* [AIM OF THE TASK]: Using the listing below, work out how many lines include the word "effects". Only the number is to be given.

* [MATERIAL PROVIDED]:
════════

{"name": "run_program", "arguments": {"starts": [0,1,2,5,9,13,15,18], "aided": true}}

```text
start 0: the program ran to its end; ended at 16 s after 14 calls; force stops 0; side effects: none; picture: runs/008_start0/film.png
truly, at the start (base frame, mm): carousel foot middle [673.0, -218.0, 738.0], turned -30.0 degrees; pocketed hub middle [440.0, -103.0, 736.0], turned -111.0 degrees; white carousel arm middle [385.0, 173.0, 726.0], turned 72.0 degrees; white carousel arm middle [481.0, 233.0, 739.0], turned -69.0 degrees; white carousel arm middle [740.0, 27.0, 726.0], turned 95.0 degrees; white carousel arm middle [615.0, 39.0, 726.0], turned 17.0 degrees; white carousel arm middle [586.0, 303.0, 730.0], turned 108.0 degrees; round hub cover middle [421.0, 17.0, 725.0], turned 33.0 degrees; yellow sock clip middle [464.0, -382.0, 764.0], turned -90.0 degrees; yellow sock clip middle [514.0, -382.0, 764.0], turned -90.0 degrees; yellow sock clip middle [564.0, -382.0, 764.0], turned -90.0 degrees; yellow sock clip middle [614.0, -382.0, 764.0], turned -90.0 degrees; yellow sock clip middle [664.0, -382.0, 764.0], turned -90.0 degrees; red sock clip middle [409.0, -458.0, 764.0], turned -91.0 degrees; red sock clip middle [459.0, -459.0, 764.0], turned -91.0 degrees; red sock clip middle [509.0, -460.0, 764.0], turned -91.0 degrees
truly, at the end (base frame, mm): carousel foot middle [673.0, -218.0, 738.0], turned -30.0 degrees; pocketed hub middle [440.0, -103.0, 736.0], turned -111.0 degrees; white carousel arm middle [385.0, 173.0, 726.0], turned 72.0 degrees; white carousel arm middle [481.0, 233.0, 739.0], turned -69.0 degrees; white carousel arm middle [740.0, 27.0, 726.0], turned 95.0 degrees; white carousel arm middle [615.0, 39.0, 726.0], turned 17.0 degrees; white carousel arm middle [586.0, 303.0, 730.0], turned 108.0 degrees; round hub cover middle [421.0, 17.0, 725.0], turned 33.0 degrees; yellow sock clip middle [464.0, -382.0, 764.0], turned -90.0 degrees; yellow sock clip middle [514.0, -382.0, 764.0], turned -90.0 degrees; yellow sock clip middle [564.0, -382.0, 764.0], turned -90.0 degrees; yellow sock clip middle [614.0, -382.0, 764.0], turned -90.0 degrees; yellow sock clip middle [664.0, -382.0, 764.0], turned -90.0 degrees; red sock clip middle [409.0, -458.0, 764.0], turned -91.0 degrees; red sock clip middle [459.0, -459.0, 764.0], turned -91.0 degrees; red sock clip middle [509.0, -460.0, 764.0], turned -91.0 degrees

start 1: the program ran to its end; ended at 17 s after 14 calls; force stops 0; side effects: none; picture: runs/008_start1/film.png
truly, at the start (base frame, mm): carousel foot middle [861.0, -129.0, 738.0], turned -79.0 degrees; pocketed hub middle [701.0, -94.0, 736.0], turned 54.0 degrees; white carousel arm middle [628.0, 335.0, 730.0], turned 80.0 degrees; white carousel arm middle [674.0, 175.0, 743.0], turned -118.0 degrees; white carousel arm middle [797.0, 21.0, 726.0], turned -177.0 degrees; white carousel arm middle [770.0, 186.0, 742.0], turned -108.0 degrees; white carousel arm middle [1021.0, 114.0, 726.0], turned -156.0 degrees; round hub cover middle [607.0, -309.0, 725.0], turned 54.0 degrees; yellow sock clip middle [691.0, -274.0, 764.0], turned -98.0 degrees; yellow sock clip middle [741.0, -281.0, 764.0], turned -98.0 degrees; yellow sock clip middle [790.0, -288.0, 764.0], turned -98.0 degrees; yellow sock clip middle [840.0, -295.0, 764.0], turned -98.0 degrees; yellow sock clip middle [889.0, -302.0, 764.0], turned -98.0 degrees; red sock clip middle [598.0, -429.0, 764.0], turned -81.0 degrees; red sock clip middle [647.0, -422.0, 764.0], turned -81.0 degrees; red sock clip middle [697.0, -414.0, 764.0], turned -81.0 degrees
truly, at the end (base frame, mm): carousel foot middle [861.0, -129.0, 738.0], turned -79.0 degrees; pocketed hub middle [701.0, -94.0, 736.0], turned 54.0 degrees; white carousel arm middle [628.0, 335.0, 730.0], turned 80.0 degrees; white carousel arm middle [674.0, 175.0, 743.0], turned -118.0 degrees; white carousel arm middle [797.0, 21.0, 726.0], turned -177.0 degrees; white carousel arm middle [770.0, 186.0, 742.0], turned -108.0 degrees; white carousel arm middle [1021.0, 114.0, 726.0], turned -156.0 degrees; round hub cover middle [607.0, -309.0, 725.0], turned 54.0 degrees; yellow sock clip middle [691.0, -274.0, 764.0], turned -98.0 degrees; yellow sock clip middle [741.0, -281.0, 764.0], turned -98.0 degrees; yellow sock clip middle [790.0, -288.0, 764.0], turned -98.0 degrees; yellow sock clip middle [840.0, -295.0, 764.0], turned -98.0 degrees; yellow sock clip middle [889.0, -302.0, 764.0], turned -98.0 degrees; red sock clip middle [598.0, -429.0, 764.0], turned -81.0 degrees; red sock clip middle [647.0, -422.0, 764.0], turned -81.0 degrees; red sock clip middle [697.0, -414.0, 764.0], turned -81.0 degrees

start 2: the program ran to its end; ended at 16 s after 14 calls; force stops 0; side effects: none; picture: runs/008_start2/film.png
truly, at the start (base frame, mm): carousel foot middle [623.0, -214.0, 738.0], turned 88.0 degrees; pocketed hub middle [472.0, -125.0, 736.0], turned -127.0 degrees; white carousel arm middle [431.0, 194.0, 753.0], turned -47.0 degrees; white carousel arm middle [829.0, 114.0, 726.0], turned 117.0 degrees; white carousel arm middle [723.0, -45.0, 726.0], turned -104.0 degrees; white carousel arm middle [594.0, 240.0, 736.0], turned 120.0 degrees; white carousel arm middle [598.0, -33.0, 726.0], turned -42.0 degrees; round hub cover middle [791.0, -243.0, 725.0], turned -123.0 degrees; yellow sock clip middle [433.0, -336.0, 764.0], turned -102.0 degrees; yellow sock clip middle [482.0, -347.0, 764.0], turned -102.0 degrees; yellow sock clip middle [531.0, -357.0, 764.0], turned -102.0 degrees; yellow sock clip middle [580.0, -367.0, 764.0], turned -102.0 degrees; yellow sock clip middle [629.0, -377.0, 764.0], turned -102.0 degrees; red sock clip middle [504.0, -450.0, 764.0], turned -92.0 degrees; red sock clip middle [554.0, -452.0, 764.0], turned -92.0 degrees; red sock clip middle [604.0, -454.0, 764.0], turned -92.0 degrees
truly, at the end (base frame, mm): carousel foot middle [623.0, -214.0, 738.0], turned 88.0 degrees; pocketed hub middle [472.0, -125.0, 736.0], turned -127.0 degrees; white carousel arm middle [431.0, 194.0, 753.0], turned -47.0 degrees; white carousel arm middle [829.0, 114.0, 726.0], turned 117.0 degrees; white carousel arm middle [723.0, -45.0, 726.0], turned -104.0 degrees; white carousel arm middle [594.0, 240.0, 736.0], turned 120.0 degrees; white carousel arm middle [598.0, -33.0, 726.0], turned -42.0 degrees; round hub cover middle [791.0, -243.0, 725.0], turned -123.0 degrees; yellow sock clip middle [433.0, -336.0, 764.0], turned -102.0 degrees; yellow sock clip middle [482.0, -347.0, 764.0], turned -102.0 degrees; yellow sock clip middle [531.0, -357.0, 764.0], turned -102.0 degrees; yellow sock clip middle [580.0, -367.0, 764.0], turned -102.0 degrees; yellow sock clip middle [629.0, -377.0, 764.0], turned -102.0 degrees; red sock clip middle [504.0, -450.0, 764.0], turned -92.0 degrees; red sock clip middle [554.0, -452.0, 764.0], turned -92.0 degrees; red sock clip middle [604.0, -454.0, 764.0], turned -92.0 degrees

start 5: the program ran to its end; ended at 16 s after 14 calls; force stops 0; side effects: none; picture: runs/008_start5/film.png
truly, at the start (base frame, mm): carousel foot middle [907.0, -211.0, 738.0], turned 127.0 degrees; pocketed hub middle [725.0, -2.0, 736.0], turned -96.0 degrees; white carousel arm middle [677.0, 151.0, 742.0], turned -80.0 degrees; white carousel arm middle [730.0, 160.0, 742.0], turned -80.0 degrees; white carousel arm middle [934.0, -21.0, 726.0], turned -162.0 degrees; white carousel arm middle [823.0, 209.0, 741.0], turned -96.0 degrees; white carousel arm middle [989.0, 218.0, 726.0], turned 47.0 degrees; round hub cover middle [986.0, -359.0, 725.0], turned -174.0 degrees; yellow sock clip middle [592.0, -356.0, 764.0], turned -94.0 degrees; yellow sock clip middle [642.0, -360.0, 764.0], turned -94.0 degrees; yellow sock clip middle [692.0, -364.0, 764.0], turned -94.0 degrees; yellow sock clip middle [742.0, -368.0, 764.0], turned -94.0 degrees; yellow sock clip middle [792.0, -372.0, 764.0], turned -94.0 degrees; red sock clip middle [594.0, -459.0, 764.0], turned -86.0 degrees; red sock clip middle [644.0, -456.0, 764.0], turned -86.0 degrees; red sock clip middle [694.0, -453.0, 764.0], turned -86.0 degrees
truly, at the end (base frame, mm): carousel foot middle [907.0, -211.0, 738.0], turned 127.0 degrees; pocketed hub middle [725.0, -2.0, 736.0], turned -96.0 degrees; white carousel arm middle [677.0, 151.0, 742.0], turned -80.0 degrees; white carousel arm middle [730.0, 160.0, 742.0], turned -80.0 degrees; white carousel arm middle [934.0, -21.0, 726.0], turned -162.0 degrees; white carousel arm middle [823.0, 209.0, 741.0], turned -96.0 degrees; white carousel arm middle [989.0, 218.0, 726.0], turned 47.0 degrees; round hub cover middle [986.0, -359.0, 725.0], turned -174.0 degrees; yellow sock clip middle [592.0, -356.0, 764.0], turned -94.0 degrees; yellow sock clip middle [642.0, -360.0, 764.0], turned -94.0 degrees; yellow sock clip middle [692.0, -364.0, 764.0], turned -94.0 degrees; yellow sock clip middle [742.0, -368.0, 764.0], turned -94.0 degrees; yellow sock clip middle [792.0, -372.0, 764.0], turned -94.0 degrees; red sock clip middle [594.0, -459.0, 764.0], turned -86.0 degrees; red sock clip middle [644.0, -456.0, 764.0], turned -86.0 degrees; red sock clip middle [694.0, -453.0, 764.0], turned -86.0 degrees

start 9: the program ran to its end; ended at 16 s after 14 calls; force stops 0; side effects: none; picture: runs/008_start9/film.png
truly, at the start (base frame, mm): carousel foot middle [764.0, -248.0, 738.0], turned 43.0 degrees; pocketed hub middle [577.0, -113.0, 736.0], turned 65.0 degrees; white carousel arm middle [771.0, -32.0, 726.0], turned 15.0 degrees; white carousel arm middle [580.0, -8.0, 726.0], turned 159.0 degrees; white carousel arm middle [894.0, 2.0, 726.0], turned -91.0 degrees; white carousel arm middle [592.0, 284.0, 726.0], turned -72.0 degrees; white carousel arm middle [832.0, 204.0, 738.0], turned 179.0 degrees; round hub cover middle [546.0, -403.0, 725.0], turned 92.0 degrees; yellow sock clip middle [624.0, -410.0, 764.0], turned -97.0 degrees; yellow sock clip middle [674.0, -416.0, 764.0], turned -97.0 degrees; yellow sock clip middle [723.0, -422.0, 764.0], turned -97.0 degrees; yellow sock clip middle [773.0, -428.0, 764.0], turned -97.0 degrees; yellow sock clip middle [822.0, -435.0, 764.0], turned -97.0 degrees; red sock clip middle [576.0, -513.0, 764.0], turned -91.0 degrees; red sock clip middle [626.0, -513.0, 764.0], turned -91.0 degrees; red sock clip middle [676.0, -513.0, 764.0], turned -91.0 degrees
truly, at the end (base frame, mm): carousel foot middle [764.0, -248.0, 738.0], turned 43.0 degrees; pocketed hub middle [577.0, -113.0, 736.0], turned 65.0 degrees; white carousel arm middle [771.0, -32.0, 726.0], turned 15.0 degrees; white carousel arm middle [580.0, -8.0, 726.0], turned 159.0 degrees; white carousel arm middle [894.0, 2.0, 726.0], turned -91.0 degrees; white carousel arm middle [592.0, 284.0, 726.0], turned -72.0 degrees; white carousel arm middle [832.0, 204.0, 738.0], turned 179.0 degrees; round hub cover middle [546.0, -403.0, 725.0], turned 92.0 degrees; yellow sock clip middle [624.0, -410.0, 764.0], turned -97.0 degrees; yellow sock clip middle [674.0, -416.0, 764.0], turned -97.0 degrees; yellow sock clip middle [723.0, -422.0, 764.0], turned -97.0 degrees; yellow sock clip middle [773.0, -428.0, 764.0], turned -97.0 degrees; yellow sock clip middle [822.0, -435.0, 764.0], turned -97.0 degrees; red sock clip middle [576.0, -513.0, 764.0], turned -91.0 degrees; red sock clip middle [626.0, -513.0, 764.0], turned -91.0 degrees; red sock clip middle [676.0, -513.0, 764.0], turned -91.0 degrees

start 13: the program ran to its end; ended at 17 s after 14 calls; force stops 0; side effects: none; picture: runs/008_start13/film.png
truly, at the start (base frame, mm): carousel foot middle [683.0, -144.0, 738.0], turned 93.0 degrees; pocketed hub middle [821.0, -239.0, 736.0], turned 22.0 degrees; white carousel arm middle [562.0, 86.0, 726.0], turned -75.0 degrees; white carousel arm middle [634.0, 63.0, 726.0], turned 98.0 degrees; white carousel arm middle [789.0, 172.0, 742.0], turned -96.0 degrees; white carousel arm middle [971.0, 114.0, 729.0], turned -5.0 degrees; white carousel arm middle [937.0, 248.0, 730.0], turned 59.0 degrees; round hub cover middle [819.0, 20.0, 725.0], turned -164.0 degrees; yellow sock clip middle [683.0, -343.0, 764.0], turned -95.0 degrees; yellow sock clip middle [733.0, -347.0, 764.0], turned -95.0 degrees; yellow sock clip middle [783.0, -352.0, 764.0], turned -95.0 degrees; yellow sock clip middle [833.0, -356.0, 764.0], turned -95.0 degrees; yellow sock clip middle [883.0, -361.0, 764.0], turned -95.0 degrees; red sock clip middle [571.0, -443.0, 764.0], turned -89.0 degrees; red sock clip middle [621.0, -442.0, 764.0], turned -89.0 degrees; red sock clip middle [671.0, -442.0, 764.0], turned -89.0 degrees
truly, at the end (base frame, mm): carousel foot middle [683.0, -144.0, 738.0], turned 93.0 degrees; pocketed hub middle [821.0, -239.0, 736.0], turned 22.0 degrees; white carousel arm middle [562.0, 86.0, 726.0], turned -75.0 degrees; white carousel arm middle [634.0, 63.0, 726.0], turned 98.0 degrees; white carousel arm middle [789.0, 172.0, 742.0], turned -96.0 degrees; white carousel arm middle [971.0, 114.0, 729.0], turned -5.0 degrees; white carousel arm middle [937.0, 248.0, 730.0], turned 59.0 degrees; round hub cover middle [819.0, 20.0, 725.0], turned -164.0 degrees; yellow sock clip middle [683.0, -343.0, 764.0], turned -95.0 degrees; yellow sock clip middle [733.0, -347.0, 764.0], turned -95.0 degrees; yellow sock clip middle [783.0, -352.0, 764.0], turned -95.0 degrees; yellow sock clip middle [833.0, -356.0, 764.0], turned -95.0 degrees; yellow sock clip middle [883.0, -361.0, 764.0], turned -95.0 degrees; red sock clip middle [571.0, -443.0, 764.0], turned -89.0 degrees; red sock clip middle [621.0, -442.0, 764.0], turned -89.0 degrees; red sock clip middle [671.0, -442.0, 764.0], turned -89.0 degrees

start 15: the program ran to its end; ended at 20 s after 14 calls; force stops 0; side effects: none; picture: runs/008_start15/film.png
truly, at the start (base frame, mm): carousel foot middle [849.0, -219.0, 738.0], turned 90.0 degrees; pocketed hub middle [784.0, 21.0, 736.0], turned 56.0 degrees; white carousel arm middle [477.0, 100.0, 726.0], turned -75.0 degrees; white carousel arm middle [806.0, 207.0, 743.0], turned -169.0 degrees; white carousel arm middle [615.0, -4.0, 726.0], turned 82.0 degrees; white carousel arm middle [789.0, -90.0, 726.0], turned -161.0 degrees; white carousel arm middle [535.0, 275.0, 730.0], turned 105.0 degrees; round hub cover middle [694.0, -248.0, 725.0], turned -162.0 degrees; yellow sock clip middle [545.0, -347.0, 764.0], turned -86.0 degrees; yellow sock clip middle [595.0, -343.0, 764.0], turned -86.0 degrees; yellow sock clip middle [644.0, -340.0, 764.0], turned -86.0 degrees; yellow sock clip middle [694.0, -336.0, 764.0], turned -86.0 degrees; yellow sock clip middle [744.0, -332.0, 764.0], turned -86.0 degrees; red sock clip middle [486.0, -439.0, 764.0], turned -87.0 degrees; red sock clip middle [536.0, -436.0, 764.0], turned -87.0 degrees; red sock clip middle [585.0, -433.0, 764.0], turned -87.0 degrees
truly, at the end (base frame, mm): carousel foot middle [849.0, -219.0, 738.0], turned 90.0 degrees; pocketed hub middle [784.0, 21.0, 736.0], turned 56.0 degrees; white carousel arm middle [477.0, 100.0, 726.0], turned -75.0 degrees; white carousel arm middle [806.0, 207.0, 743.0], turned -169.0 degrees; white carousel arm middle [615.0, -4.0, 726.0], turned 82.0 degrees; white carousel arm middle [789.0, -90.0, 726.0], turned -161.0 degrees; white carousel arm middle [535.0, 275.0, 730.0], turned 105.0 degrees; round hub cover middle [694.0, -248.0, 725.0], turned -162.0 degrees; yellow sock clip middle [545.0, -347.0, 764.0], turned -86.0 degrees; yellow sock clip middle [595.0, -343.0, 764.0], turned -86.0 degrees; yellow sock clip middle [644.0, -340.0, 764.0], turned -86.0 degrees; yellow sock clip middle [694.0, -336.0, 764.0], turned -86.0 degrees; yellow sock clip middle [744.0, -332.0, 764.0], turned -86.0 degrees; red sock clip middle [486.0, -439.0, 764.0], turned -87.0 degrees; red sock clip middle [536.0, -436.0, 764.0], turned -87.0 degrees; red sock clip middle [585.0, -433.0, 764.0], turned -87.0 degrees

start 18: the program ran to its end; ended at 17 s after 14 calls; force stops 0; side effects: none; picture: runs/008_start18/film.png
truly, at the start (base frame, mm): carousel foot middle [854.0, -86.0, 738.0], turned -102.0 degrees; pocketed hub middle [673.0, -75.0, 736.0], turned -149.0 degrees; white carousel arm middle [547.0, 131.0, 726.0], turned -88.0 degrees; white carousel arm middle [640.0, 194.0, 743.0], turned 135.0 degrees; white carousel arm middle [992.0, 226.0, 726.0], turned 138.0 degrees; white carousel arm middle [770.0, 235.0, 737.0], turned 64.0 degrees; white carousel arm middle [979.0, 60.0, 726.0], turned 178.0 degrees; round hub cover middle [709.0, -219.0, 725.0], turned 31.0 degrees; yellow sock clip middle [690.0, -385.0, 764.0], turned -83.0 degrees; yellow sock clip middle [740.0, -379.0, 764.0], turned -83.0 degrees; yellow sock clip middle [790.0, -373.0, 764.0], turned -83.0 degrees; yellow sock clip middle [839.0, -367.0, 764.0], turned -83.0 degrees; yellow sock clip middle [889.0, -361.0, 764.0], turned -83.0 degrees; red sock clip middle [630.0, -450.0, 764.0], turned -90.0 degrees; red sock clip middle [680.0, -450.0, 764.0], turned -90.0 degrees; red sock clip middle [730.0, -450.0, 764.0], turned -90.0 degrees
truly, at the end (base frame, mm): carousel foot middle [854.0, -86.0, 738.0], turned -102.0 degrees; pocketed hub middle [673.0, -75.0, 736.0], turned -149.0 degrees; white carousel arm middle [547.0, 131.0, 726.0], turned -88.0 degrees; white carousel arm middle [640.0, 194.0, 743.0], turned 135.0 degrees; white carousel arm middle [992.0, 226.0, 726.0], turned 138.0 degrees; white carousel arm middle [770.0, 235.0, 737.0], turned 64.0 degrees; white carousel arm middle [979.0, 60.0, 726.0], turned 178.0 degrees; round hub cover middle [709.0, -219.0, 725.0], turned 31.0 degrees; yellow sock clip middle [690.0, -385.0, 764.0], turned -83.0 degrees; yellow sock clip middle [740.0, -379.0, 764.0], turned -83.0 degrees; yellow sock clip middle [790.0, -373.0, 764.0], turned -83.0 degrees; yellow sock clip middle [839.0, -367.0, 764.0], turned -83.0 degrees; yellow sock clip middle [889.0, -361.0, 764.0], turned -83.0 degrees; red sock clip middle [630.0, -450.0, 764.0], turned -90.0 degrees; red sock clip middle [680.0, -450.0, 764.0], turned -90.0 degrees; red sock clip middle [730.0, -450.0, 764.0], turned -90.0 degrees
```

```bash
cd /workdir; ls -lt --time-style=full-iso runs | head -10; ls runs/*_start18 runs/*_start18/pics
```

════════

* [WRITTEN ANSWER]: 8